PARIS (Reuters) - Fort du soutien que ses militants lui ont renouvelé, le secrétaire général de la CFDT, Laurent Berger, s’est dit prêt vendredi à “aller au combat” contre le gouvernement et le patronat pour les prochaines réformes sociales.

Fort du soutien que ses militants lui ont renouvelé, le secrétaire général de la CFDT, Laurent Berger, s'est dit prêt vendredi à "aller au combat" contre le gouvernement et le patronat pour les prochaines réformes sociales. /Photo d'archives/REUTERS/Charles Platiau

Les militants de la CFDT se sont réunis à Rennes de lundi à vendredi pour leur 49e congrès confédéral afin de déterminer la ligne de conduite du syndicat pour les quatre prochaines années et renouveler le mandat de leur secrétaire général.

Laurent Berger a été réélu jeudi au Bureau national du syndicat avec 94,42% des voix, puis reconduit dans la foulée à son poste pour un nouveau mandat. La veille, son rapport d’activité avait été approuvé par plus de 83% des militants.

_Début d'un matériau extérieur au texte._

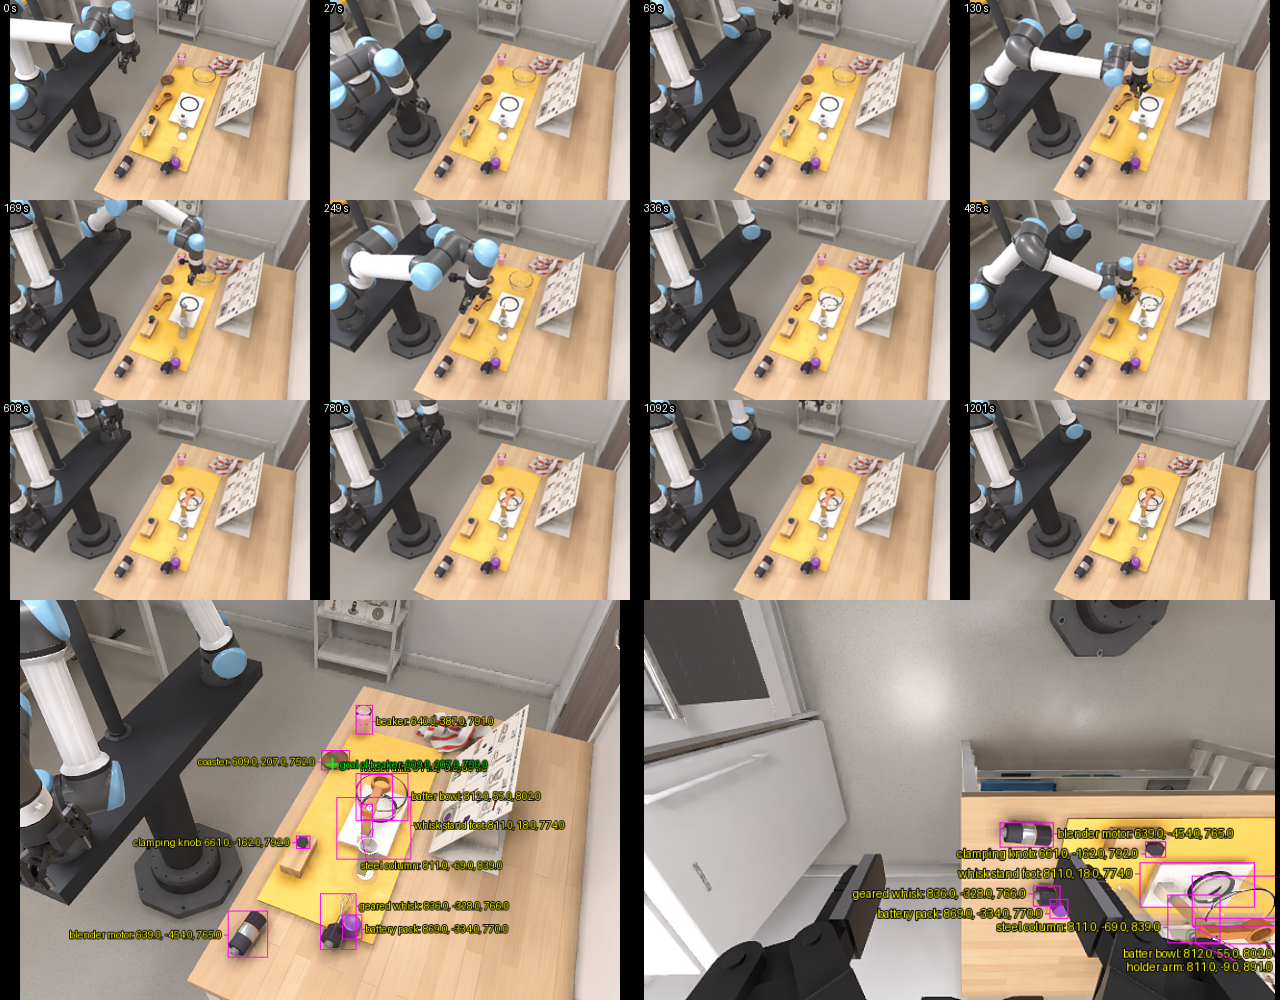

“Nous repartons avec une ligne claire et offensive”, a déclaré le numéro un de la CFDT lors de son discours de clôture. “Démocratisons le travail, donnons un nouveau visage au syndicalisme, c’est le titre de la résolution qui va nous guider désormais ces quatre prochaines années”.

La résolution générale se donne pour objectif de transformer le travail, sécuriser les parcours professionnels et donner plus de pouvoirs aux travailleurs.

Elle propose d’imposer un rapport maximal entre les plus hautes et les plus basses rémunérations, de mettre en place une “banque des temps” pour mieux organiser le travail tout au long de la vie, ou encore exiger plus de partage du pouvoir dans les entreprises.

Sur la réforme des retraites, qui vise à unifier les 42 régimes existants, Laurent Berger, se dit prêt à “aller à la concertation, comme on peut dire (...) aller au combat, pour faire entendre” ses revendications. “Ce ne sera pas simple, mais nous sommes bien armés”.

Il repartira “à la bataille dès lundi” sur la loi Pacte réforme pour la croissance et la transformation des entreprises, une loi qui est “une vraie opportunité” pour partager le pouvoir dans l’entreprise et “répartir les richesses”.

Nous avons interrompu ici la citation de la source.